Contractor’s camera roves kinetically through an array of faces in these sequences, as if buoyed by the heat of the discussion. The cinematographer would later shoot Mani Kaul’s rapturous Duvidha, filming the dust-swept landscapes of rural India with both extraordinary precision and a sense of earthy poetry. The Yugantar films employ a similarly loose yet structured lyricism but are shot through with the pulsating immediacy of documentary. Often positioned at eye level, Contractor’s lens captures both the speakers and the listeners—the call and the response—as the conversation ricochets between questions of labor, family, and home, accumulating a thrumming archive of working-class women’s lived experiences. These sequences are never punctuated by resolutions; Tobacco Embers ends smack in the middle of a lively debate about ways to encourage more women to join a proposed strike, underlining that solidarity is an ongoing, always unfinished project.

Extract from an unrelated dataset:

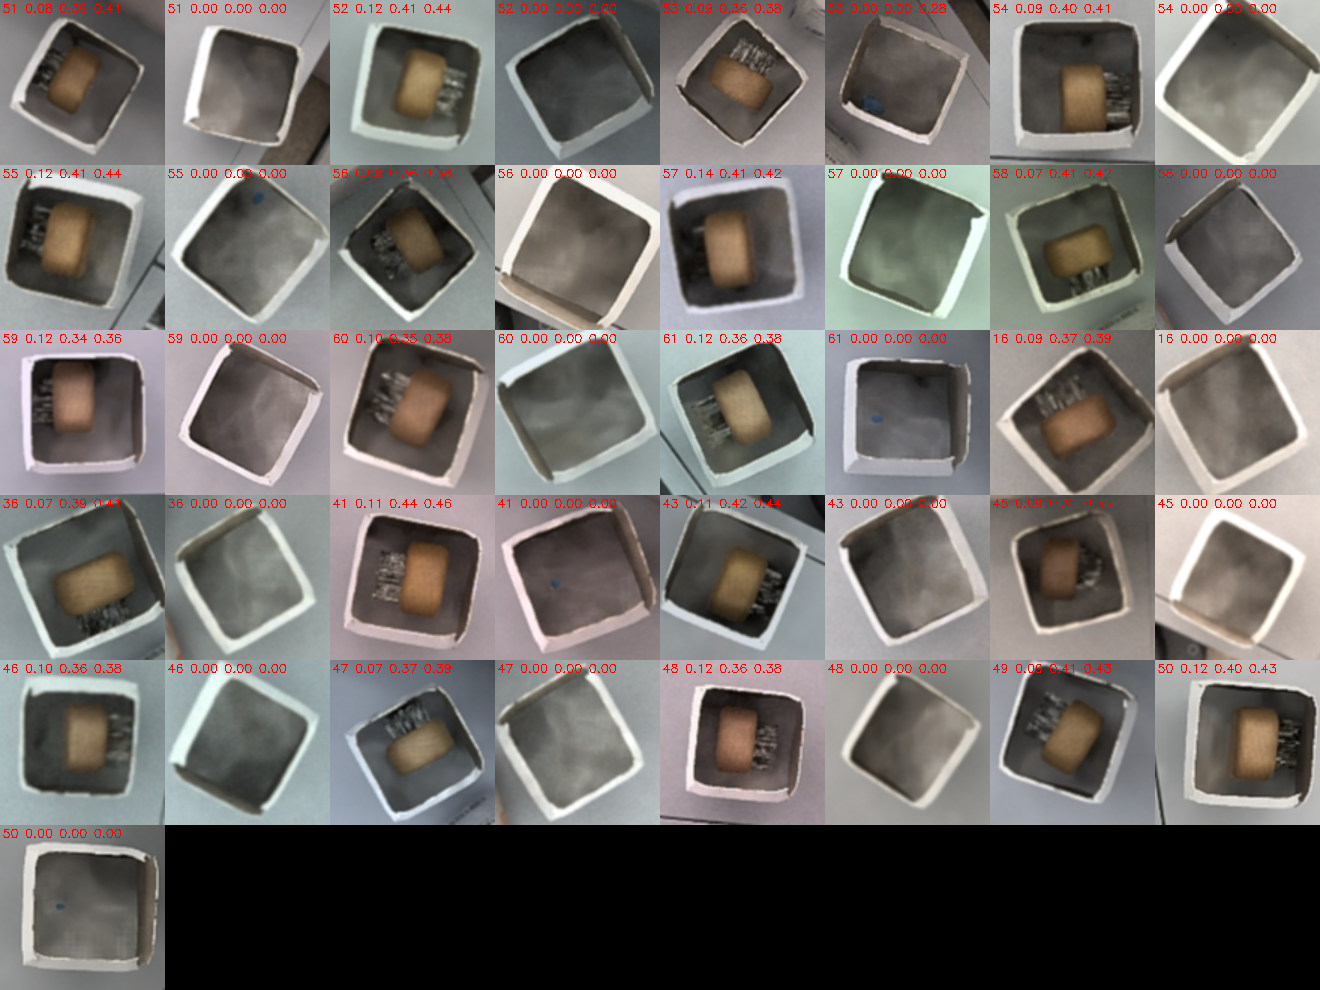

The sense of witness conjured by the Yugantar films—the feeling of watching history unfold in real time—has less, however, to do with any formal affectations than with the filmmakers’ commitment to entering the fray. Their presence is unseen but felt, the camera an extension of their bodies: a fist in the air rather than a fly on the wall. In Dhanraj’s first feature as a solo director, What Happened to This City?, that in medias res quality feels combustible, hot to the touch. An investigation into the Hindu-Muslim riots that exploded in Dhanraj’s hometown, Hyderabad, in 1984, the project began as a collaboration between the director, Contractor, and the activist Keshav Rao Jadhav. Jadhav had founded the activist collective Hyderabad Ekta to address communal tensions through secular dialogue and civil interventions, and he hoped that a film might be a useful “conversation starter.” When Dhanraj and Contractor began shooting, after two months of research, a fresh wave of riots erupted right in front of their eyes, triggered by electoral squabbles. They suddenly became reporters, pushing their camera right up against the glistening faces of demagogic politicians (both Hindu and Muslim) firing up crowds, and peering from roofs at bloodied streets patrolled by policemen enforcing curfews.